As a modern era US Army Aviator (helicopter pilot) at first glance I was put off by some things that looked wrong, like wearing helmets in the briefing, but then having seen the video, I began to understand the symbolism of the art and changed my mind completely. I love this work and would love to have a miniature of it. Thank you Major Arnold.
Major (Ret.) Matthew Arnold
USA 1978 – 2002
Major — Thank you for your comment and for taking the time to watch the video. We watch the reaction of people at the museum and see the same transformation as people’s first impression of the exhibit solely as a static work of art gives way to understanding that Dad used the sculpture to tell his story of combat.
If you would like a miniature, there are two options. A 20″ x 22″ miniature of all twelve figures is available. There is also a limited edition of 50 tabletop bronze sculptures of “Teenager”. Each, corresponds to one of Dad’s 50 combat missions. Each comes with a copy of his combat logbook and a certificate describing the specific mission correlated to the edition number. If you want more information, please use the Contact Us page to send a message.

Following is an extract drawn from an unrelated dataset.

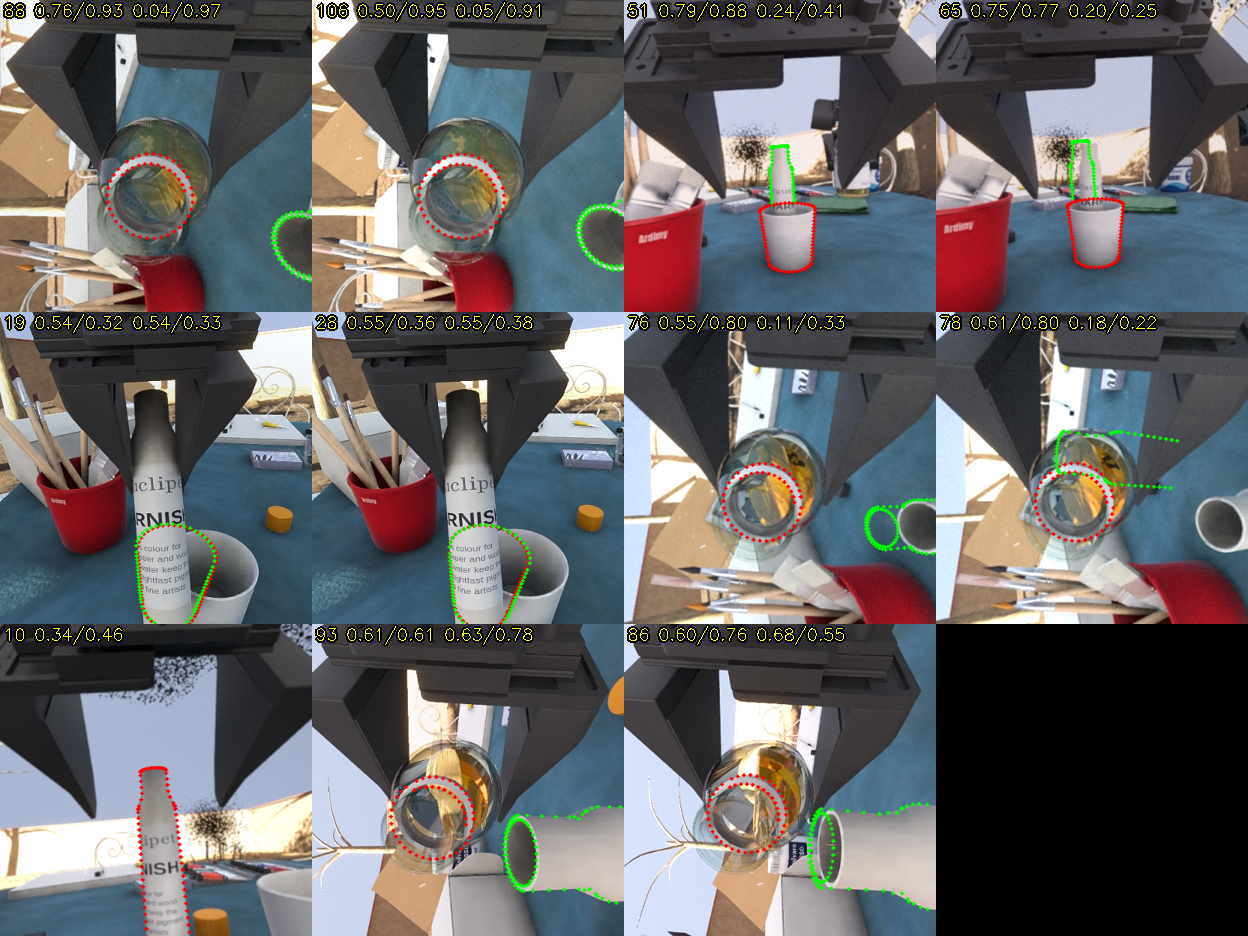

Thank you for your service, Major.
I WAS A B-17 FIRST PILOT ASSIGNED TO THE 384TH BOMB GROUP. OUR CREW FLEW 25
COMBAT MISSIONS DURING THE LAST TWO MONTHS. THE EIGHTH AIR LAST COMBAT
MISSION WAS APRIL 25, 1945. OUR GROUP, INCLUDING OUR CREW, PARTICIPATED. THE
TARGET WAS THE SKODA WORKS NEAR PILSEN. CK. ON AN EARLIER MISSION OUR LEFT
OUTBOARD ENGINE CAUGHT FIRE. WE HAD TO RETURN TO BASE AS WE COULD NOT
KEEP UP WITH THE FORMATION. WE LEARNED THE B-17 THAT TOOK OUR POSITION IN
FORMATION BLEW UP AND ALL WERE KILLED. THE CREW DESIGNATED TO DO SO WAS
PILOTED BY A FRIEND OF MINE; NAMELY, ROBERT GRIFFEN. IT TURNED OUT THAT BOB
AND HIS CREW DID NOT AS A B-17 FROM ANOTHER GROUP DID. UNFORTUNATELY, A
WEEK OR SO LATER THEY CRASH IN BAD WEATHER WITH A COMBAT DAMAGED B-17.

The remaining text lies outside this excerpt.